Russian Dissidents Accuse BBC of ‘pro-Putin’ Bias in Documentary Series

Posted on the 03 February 2012 by Periscope @periscopepost

Putin. Photo credit: World Economic Forum

The BBC’s four part documentary Putin, Russia and the Westhas come under fire from Russian exiles based in Britain for allegedly displaying a “pro-Putin bias” and “a lack of understanding of Russia’s recent history”.

The series, which will conclude next Thursday on BBC2, was produced by renowned film maker Norma Percy and Brooke Lapping Productions, also responsible for The Death of Yugoslavia and The Second Russian Revolution. The documentary featured over 100 interviewees, including Condoleezza Rice and Colin Powell, Putin’s defence secretary, Sergei Ivanov, and his press spokesman, Dmitry Peskov. Putin himself refused to appear.

Putin propaganda?  In an article on Wednesday, The Guardian reported that the renowned Soviet dissident Vladimir Bukovksy, who spent 12 years in a Russian prison, wrote a heavily critical review of the first episode in a blog for liberal Moscow radio station Echo Moskvy. “The documentary makes no attempt to illuminate events critically. It turns out to be an utter apology for Putin and his regime,” he said, adding: “If Putin had asked his propagandists to come up with a film they couldn’t have done better.” And that’s not all: Former editor at the BBC Russian service Masha Karp complained of “glaring gaps” in the narrative, including the 1999 apartment bombings which paved Putin’s rise to power.

“The contrast between the high level of professionalism in the film-making and the lack of understanding of Russia’s recent history is striking,” said Karp in her review.

That’s no bog standard rock…  The second episode’s revelation by Tony Blair’s former chief of staff Jonathan Powell that a British “spy rock” was placed in Moscow made headlines, such as this one on The Financial Times (£). The columnist Victor Davidoff described the revelation as “suspiciously good timing” in The Moscow Times, occurring just as the 2012 presidential election campaign began. As On the Box reminded us, it is widely assumed that Putin will seek a third non-consecutive term as President and so circumnavigate the Russian constitution. The footage of Powell has since been featured in Russian state television attack on the most respected independent critics of the regime, who were sceptical of the Russian government’s 2006 “spy rock” allegations.

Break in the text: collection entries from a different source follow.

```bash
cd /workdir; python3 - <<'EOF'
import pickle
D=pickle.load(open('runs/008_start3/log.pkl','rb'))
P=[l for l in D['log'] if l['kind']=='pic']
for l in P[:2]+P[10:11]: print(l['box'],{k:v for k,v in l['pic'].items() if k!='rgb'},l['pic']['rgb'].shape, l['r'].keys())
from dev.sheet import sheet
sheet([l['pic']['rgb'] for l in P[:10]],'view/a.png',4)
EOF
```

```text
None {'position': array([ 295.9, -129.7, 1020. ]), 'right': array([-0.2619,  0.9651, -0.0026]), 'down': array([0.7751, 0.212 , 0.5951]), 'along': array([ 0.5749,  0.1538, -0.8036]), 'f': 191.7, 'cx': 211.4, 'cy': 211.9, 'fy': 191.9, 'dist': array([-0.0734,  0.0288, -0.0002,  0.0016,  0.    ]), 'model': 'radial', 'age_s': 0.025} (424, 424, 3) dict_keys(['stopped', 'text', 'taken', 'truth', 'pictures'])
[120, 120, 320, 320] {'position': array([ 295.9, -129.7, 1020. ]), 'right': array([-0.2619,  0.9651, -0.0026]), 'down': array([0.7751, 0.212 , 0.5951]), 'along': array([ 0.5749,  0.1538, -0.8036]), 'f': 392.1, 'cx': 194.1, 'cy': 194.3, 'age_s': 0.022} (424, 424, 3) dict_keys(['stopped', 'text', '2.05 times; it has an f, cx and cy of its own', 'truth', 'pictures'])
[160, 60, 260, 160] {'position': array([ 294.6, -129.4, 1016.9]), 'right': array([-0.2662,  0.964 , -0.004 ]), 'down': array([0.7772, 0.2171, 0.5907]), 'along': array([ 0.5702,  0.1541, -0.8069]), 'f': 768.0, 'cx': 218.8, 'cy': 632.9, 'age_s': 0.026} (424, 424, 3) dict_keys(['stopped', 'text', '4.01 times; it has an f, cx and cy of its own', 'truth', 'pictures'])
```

The Telegraph’s Peter Oborne quipped, “How fortunate for Putin that he has a useful idiot in Jonathan Powell and a fearful news organisation like the BBC to make life easy for him.”

Roxburgh rocks the boat.  Angus Roxburgh, the former BBC Moscow correspondent and PR consultant to the Kremlin for three years with Ketchum PR, has also attracted criticism in his role as series correspondent. Peter Oborne on The Telegraph found it “profoundly shocking that the BBC should even have considered using him”. However, Roxburgh defended himself in a letter to The Guardian after a similar sentiment was expressed by Luke Harding, labelling Bukovsky’s claim “utter nonsense”: “I have not read a single review of the BBC series that agrees it paints Putin in a favourable light – rather the opposite.” Indeed, The Telegraph’s own review by David Blair said the series offered “interviews with almost every key figure, a scrupulously neutral script, an eye for drama and the telling detail.”

The BBC bites back.  The BBC has not taken these accusations lightly, describing Putin, Russia and the West as “a thorough and multisided account of Putin’s time as President and Prime Minster of Russia.” Norma Percy argued that the subject of the series was Russia’s international role rather than its internal politics. A BBC spokesperson said: “Putin, Russia and the West was made in complete accordance with the BBC’s editorial guidelines. Based on three years’ research in Russia, United States and Europe, it is under pinned by the highest journalistic standards.”